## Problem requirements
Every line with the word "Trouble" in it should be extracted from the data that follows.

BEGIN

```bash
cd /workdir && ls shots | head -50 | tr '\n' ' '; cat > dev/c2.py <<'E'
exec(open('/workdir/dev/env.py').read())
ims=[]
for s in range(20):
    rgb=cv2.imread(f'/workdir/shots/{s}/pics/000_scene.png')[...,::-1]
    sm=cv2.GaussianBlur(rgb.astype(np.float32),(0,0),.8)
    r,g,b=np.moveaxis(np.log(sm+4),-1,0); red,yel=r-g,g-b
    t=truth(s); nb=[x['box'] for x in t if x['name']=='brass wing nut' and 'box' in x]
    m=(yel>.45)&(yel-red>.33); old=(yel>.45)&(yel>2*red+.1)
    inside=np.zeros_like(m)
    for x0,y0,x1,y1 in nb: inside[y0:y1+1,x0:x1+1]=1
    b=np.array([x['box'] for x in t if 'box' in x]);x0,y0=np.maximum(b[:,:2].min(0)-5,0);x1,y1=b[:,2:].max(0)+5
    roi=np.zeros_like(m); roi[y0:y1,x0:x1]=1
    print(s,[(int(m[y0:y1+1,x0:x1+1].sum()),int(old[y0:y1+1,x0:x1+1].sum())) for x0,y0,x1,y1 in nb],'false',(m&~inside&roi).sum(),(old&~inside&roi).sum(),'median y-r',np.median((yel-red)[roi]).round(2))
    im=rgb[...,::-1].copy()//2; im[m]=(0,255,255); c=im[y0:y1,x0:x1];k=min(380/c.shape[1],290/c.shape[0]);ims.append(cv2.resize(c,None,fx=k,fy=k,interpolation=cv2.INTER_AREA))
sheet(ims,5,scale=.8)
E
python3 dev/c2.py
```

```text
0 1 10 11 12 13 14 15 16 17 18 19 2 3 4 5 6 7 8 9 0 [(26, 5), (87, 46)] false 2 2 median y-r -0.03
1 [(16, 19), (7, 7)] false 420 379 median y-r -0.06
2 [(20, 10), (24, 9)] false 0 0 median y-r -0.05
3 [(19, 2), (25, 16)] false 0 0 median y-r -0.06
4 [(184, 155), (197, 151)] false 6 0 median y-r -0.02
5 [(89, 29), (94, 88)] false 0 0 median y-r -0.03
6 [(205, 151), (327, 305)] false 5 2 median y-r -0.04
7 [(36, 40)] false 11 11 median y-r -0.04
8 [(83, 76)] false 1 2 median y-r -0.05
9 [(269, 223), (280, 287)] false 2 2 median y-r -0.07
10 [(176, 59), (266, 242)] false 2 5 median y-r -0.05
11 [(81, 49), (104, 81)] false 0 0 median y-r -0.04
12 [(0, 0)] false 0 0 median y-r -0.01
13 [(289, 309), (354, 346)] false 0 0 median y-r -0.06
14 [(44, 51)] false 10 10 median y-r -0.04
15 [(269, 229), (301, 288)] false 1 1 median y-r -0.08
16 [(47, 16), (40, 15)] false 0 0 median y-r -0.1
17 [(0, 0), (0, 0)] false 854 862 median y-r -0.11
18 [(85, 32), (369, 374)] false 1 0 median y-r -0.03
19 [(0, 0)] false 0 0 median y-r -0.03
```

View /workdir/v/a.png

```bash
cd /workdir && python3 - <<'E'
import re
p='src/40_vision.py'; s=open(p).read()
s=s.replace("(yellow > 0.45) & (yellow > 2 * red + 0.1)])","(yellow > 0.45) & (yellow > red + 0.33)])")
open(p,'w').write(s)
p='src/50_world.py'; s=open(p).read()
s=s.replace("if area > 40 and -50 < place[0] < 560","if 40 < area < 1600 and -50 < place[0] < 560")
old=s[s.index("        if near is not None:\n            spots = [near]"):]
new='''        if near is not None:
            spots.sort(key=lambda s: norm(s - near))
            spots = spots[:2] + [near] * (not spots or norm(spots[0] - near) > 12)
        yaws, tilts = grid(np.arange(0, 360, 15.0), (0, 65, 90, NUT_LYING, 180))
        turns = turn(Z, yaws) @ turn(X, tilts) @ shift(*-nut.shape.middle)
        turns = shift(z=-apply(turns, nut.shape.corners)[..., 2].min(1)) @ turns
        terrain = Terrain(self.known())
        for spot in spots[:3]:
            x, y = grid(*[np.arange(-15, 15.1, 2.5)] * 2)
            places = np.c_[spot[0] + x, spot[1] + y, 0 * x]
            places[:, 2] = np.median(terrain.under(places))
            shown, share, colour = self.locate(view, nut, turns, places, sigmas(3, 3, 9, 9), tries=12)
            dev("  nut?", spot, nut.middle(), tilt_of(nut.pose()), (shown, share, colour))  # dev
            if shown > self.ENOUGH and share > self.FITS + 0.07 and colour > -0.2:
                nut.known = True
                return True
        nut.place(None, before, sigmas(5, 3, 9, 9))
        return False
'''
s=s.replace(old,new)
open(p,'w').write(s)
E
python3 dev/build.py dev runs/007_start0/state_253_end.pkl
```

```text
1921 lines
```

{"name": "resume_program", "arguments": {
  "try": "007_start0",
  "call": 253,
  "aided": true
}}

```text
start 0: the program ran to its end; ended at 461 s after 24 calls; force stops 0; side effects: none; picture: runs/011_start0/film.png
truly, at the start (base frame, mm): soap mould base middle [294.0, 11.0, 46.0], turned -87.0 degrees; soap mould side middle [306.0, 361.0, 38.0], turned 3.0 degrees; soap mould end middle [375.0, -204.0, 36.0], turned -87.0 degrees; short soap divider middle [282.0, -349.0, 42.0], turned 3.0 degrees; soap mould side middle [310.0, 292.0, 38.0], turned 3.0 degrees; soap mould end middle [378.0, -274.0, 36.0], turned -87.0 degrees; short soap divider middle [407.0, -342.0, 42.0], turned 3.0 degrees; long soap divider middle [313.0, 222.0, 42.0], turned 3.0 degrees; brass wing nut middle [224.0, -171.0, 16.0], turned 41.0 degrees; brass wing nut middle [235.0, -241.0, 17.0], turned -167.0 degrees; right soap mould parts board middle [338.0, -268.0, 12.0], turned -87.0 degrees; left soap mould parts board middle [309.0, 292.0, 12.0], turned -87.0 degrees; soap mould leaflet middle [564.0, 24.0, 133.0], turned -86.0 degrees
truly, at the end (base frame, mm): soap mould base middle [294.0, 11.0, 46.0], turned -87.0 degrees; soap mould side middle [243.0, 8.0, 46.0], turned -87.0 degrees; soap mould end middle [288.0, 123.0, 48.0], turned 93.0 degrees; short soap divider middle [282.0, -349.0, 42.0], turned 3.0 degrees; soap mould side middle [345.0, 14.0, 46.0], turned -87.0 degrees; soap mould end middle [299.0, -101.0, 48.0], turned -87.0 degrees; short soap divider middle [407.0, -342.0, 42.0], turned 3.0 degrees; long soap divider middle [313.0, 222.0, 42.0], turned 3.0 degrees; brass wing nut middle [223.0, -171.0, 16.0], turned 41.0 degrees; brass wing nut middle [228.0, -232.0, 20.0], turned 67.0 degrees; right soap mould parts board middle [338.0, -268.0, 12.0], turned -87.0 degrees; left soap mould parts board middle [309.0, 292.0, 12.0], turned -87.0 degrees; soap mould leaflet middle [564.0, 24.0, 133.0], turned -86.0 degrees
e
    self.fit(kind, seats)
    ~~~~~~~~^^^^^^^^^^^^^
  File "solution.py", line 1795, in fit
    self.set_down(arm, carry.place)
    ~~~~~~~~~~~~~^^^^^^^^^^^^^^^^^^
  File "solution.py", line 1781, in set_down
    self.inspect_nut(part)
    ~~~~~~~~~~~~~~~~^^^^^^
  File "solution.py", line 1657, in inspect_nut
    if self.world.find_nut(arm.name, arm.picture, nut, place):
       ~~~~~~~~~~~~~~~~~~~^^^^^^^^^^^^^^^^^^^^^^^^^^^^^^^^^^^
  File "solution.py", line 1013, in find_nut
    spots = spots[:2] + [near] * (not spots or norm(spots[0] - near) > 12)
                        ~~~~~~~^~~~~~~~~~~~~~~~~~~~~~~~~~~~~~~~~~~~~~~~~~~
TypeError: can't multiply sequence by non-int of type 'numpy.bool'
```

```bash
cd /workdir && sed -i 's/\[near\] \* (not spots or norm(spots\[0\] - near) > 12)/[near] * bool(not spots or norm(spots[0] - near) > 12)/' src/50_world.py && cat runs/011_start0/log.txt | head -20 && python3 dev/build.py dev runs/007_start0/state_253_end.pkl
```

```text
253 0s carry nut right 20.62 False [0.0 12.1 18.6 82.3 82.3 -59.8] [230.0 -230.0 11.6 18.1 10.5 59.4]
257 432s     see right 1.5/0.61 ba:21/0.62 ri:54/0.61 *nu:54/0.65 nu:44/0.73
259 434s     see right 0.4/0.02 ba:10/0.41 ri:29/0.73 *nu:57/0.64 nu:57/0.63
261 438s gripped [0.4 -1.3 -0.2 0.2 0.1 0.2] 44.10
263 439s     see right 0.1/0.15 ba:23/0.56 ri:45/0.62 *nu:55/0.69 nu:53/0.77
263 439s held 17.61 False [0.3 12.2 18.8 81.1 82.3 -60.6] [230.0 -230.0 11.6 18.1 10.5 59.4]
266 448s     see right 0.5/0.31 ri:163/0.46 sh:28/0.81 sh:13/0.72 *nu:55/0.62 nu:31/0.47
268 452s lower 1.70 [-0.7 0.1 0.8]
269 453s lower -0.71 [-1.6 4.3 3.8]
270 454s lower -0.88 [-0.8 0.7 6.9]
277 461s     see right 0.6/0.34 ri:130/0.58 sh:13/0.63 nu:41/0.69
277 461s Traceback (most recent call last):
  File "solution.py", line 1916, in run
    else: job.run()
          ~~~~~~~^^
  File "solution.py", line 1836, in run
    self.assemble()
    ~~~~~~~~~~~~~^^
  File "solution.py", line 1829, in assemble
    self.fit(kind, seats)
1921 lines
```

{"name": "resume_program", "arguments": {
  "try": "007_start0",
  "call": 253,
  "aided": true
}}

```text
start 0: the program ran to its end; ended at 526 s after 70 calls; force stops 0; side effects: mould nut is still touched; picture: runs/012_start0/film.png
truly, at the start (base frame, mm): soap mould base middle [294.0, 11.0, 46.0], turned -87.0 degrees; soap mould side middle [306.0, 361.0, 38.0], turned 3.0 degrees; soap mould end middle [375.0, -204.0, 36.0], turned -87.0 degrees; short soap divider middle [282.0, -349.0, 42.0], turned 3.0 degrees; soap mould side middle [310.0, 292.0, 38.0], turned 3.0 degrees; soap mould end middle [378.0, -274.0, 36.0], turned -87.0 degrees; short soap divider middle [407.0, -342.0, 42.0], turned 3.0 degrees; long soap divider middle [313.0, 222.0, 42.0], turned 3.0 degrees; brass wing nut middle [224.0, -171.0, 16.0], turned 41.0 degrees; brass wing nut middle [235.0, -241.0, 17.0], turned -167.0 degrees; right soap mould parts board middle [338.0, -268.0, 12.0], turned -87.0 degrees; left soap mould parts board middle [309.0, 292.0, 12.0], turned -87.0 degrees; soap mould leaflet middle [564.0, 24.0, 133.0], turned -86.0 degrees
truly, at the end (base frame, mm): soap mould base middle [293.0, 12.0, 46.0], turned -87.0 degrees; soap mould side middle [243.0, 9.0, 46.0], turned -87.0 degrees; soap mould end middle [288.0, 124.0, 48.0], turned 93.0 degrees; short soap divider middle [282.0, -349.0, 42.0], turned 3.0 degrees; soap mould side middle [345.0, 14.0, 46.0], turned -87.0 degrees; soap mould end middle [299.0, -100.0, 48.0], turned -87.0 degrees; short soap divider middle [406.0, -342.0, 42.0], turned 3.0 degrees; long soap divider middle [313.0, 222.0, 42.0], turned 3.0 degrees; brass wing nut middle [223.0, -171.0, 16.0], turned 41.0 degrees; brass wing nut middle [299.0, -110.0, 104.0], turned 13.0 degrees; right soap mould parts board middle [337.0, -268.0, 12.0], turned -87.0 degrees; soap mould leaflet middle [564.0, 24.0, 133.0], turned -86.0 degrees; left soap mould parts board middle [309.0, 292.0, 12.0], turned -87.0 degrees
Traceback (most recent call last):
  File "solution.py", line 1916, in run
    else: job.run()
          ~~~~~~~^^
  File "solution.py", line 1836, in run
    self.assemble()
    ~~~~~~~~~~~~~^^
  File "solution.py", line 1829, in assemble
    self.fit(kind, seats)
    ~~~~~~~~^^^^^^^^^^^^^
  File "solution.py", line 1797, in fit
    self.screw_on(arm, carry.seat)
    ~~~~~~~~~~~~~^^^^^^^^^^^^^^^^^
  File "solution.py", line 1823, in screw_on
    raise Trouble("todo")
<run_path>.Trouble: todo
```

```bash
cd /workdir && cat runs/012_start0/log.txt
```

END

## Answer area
    raise Trouble("todo")
<run_path>.Trouble: todo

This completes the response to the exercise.